Huawei respinge tutti i capi d’accusa USA
Il colosso cinese delle telecomunicazioni Huawei respinge le accuse di illeciti penali ufficializzate lunedì dal Dipartimento di Giustizia degli Stati Uniti, affermando di "non aver mai commesso le violazioni citate".
L’azienda, in una nota, precisa inoltre di “non essere a conoscenza di alcuna violazione” da parte di Meng Wanzhou, la figlia del fondatore e manager a capo della finanza della società.

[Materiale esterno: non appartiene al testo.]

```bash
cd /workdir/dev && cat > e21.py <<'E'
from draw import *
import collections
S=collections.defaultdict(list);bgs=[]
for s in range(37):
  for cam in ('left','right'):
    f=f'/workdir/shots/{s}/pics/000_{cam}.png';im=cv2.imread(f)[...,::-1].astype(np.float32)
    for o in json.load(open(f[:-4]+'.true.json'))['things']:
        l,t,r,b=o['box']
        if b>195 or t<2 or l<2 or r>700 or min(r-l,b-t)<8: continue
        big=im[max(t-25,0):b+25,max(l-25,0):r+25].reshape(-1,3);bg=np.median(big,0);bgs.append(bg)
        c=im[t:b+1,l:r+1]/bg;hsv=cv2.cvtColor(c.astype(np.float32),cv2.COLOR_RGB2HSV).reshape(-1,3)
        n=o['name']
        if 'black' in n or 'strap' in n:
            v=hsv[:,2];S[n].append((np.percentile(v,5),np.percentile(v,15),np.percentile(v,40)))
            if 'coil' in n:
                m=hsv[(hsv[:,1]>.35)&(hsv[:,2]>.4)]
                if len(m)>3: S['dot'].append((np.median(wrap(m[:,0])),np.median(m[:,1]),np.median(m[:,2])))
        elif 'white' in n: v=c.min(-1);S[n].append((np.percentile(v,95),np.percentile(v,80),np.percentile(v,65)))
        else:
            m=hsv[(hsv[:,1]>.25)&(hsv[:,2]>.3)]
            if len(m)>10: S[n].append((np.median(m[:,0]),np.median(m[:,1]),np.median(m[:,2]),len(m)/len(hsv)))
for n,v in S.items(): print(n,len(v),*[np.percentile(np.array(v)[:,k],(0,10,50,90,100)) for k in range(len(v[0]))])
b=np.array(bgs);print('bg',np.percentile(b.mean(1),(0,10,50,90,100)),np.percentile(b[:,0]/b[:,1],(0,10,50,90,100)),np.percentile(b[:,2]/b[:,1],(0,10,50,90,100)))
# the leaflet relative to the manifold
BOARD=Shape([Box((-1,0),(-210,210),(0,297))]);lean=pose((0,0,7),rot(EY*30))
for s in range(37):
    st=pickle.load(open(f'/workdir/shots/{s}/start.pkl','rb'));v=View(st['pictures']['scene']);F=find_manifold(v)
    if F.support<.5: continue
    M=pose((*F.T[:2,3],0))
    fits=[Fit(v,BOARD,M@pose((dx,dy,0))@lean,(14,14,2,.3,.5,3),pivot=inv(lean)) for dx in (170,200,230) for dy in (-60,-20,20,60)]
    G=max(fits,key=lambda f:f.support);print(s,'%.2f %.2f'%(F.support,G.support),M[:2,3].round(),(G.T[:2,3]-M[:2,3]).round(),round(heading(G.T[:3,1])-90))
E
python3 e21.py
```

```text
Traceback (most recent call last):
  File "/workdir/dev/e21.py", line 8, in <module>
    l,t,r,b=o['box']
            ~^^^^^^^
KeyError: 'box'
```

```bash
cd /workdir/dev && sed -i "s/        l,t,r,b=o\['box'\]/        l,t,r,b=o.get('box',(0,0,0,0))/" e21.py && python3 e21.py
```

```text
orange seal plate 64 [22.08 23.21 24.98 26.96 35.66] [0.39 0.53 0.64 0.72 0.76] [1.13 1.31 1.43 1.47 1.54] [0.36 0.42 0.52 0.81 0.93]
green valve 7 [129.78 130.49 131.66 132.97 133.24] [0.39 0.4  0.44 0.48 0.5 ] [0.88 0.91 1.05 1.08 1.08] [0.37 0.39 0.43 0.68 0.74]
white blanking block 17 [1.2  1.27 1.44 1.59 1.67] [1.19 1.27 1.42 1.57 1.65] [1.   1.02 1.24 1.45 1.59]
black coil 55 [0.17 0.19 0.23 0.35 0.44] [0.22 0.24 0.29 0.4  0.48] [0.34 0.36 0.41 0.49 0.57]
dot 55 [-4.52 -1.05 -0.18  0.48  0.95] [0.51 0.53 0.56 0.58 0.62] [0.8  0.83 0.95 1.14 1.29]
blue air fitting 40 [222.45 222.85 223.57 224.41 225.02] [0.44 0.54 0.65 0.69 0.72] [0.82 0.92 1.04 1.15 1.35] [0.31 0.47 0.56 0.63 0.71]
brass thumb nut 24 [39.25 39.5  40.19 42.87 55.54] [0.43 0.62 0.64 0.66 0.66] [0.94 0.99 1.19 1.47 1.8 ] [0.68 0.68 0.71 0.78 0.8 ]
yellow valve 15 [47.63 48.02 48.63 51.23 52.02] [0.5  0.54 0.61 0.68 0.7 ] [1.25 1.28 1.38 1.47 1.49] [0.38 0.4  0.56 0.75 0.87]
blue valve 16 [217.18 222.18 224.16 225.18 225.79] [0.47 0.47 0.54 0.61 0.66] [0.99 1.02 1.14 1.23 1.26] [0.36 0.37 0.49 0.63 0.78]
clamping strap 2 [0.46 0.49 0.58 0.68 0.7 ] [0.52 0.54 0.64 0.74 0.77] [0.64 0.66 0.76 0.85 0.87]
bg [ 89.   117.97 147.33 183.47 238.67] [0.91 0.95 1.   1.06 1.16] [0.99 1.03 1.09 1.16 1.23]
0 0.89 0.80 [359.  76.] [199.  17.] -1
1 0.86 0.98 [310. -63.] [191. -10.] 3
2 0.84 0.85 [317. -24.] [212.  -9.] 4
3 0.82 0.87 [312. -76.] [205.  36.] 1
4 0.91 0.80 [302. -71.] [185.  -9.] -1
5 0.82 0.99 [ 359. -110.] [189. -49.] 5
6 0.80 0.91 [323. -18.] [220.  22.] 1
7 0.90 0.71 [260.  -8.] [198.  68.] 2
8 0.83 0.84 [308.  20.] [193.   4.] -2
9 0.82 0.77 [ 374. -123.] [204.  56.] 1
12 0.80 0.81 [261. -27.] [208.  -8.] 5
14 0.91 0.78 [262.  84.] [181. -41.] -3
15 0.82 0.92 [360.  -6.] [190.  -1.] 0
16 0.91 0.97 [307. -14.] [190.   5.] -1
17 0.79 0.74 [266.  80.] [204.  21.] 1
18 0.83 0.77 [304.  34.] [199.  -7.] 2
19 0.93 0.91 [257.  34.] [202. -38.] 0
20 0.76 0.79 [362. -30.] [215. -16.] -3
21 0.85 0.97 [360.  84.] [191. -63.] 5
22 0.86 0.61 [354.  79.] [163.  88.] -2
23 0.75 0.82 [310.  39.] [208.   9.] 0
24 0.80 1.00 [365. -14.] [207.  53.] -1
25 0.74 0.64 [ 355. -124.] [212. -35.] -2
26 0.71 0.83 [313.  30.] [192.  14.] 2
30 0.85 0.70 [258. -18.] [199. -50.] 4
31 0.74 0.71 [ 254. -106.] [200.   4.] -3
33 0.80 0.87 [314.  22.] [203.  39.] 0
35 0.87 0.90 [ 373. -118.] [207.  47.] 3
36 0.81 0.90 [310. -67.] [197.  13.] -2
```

Sulla donna, arrestata il 1° dicembre a Vancouver su richiesta degli USA, pende una richiesta di estradizione dal Canada.
13 capi d’imputazione
Le accuse mosse dagli Stati Uniti all’azienda sono di furto di tecnologia, violazione delle sanzioni americane contri l’Iran e false informazioni alle banche.
Huawei nega gli addebiti e osserva di aver chiesto, dopo l’arresto di Meng, di poter discutere i fatti emersi dalle indagini con la procura competente. Ricevendo però un rifiuto.
Il colosso con sede a Shenzhen ricorda anche che le accuse di furto di segreti commerciali era già stata al centro di una causa civile ricomposta con una transazione.
La compagnia precisa che nessuna violazione delle leggi USA citate nelle incriminazioni è avvenuta, né direttamente, né “attraverso una società sussidiaria o affiliata”.
Da parte sua, il Ministero degli esteri cinese esprime “grave preoccupazione” per l’ultima mossa degli Stati Uniti.
“Irragionevole repressione”
Pechino chiede agli USA di rimuovere la richiesta d’arresto contro Meng e non procedere con quella d’estradizione, evitando di peggiorare il percorso negativo intrapreso.
Chiede, più esplicitamente, di porre fine alla “irragionevole repressione” messa in atto contro le imprese cinesi, delle quali “proteggerà con fermezza i legittimi interessi”.